The institutionalization of consular support has also been a boon for efforts to hold the sending state accountable to the needs of its diaspora.   Yet, after nearly two decades of coordinated support from the Mexican Foreign Ministry, there are many cracks in the façade that have begun to appear.  Like any consular bureaucracy, there are inefficiencies and depersonalizing aspects of interacting with diplomatic staff.  Further, formal efforts to cooperate with local groups through regular events like the annual Labor Rights Week can also mask the many fronts of contestation.  In our conversations with local groups, we heard much appreciation from legal aid groups and unions, for example, who rely on the consulate to help conduct outreach and advance worker claims.  Yet, we also spoke to a broader ecosystem of worker centers, migrant-serving organizations, and organizing spaces that had a far broader vision of what the Mexican government owed its expatriate workforce.  These consular obligations also include addressing the long legacies of racism and classism at the consulate’s service windows, broadening language and cultural access to include the growing Indigenous Mexican immigrant workforce, and mirroring the same level of commitment to the needs of Mexican workers before they leave North and when they return.

By talking to groups across the country, we also learned that not all places are created equal.  The Mexican consular network’s role is crucial in places that lack local capacity and are stretched thin across dispersed Mexican immigrant communities and in rural areas.

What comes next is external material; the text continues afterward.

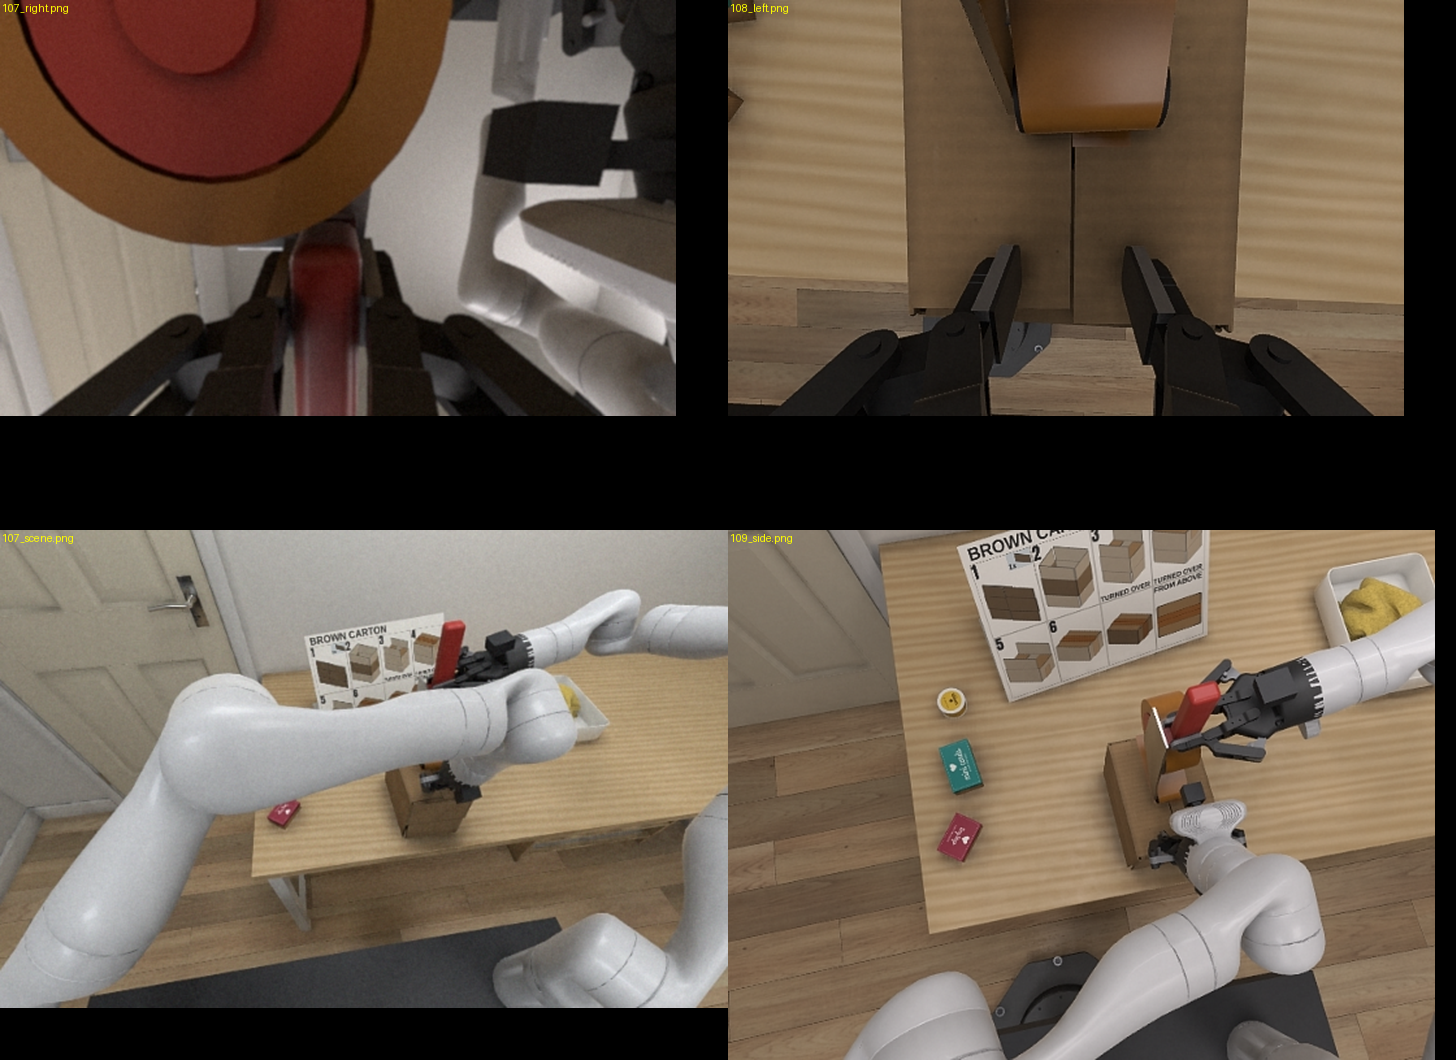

Yet, in more established destinations, where advocates had created well-oiled referral and service networks apart from the consulate, their calls for accountability were louder.  Worker centers, for example, expected more consistency and proactive advocacy, including for worker organizing and mobilization efforts.  Advocates were, however, often disappointed and collided with the consulate’s much more limited vision for their work.  A complete lack of a dedicated budget also means that advancing worker protections often come as a far second to a consul’s other legal obligations to challenging the death penalty, facilitating family reunification, corpse repatriation, and the palpable terror of immigration enforcement at the border and in the interior, among many others.

Rather than simply an inventory of the services and programming the Mexican government provides, Scaling Migrant Worker Rights provides a blueprint for how the Mexican government can contribute meaningfully to grassroots efforts for portable justice.